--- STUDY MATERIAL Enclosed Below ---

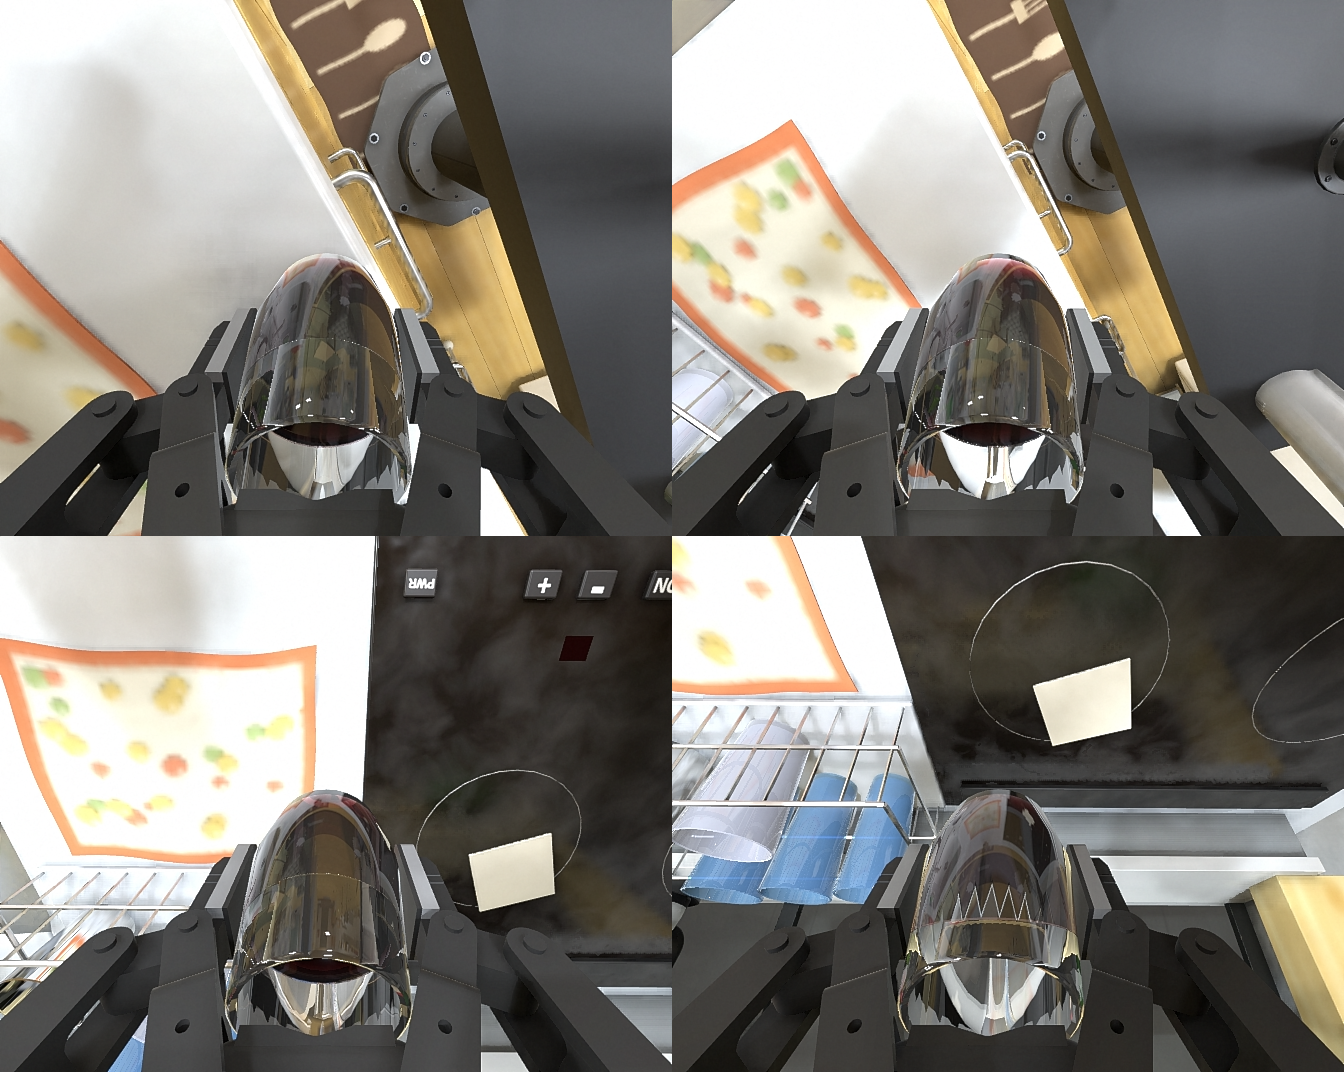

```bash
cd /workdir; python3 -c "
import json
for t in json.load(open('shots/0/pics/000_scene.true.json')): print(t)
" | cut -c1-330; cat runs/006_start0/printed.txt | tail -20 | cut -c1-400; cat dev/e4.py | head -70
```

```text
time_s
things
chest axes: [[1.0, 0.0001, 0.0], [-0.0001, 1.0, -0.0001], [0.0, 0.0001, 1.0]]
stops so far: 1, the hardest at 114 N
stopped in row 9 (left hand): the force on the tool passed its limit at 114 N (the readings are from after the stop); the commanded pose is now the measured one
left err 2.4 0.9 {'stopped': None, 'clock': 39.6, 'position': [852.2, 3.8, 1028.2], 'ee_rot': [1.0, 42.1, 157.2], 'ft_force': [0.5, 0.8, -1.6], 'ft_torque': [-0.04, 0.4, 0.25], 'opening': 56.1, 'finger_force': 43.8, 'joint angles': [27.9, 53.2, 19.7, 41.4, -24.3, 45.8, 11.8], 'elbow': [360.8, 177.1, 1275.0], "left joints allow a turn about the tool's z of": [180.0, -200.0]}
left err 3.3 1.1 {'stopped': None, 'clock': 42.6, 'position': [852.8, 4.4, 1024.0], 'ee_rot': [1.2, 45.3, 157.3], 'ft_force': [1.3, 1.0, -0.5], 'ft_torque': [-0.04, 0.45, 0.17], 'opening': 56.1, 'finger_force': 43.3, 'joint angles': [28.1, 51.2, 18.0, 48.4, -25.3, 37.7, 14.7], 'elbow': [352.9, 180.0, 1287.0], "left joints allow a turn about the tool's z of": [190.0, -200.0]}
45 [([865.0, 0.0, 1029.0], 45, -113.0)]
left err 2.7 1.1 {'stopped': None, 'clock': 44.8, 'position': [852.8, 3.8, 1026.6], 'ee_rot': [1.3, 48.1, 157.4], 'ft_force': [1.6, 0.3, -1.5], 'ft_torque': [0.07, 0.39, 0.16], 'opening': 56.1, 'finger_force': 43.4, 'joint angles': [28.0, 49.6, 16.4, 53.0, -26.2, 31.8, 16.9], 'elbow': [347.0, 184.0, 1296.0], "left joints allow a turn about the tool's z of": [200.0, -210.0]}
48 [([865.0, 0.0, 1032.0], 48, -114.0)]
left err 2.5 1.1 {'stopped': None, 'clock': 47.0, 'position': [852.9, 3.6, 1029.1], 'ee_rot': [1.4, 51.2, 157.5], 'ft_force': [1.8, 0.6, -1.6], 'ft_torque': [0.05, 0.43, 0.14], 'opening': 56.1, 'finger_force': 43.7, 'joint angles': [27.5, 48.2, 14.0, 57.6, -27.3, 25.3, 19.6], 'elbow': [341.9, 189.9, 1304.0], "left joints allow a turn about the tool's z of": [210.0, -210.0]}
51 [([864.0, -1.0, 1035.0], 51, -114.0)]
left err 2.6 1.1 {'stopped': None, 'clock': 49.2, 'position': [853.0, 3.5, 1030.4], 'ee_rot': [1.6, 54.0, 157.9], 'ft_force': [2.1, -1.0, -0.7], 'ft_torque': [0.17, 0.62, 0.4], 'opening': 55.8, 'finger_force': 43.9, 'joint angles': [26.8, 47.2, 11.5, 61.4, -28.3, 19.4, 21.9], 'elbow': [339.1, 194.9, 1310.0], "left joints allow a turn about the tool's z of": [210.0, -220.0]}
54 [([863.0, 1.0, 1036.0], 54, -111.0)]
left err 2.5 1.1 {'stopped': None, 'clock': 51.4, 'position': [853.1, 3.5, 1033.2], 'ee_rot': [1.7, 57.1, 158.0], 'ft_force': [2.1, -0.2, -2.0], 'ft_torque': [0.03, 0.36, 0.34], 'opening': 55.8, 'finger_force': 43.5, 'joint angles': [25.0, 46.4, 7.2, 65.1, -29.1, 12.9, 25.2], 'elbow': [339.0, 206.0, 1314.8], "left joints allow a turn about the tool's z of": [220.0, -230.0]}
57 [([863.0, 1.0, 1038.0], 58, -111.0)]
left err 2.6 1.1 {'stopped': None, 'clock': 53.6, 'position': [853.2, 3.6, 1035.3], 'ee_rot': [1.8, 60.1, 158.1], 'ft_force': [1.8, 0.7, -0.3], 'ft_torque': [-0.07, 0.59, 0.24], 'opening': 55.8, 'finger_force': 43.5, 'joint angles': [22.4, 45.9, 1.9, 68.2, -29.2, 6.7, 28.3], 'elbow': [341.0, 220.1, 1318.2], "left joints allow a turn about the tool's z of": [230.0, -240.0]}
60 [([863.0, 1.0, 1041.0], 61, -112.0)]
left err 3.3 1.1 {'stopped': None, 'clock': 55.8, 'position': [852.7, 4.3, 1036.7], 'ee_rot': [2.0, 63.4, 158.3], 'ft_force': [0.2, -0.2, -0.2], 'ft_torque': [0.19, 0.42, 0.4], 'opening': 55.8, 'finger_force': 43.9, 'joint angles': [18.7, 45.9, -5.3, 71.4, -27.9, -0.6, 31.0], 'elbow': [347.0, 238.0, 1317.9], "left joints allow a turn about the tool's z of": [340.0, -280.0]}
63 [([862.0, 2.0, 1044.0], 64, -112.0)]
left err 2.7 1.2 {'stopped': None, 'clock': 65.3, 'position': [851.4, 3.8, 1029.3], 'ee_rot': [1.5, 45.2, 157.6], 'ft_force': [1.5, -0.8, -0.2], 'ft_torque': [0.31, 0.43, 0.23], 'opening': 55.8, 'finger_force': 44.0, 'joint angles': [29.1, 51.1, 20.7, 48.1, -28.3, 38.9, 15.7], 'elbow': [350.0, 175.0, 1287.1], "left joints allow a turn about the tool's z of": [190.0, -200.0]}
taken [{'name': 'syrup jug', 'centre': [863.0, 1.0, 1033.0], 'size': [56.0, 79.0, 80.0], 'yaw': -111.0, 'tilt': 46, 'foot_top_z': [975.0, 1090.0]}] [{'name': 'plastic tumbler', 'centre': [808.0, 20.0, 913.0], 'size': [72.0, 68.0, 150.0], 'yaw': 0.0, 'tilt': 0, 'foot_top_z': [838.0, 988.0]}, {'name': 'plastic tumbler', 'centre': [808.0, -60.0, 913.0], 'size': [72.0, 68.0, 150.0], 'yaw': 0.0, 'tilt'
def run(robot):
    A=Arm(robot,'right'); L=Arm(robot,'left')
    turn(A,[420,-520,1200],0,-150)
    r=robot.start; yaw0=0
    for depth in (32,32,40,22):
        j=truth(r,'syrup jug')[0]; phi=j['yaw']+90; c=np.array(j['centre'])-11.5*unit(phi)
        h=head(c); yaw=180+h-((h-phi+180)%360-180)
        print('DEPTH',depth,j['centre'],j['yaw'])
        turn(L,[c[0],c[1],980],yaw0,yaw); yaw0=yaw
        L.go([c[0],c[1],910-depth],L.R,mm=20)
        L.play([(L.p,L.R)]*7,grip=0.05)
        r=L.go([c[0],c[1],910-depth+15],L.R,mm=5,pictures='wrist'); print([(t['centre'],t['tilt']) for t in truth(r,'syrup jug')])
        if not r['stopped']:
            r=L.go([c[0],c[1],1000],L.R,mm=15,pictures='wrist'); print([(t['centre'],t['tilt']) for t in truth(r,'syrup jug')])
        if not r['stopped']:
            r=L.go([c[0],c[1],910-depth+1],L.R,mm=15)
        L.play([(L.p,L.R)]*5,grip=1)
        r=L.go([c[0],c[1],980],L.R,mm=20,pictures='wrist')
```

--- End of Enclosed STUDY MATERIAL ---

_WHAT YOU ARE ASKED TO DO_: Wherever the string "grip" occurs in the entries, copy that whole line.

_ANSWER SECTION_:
        L.play([(L.p,L.R)]*7,grip=0.05)
        L.play([(L.p,L.R)]*5,grip=1)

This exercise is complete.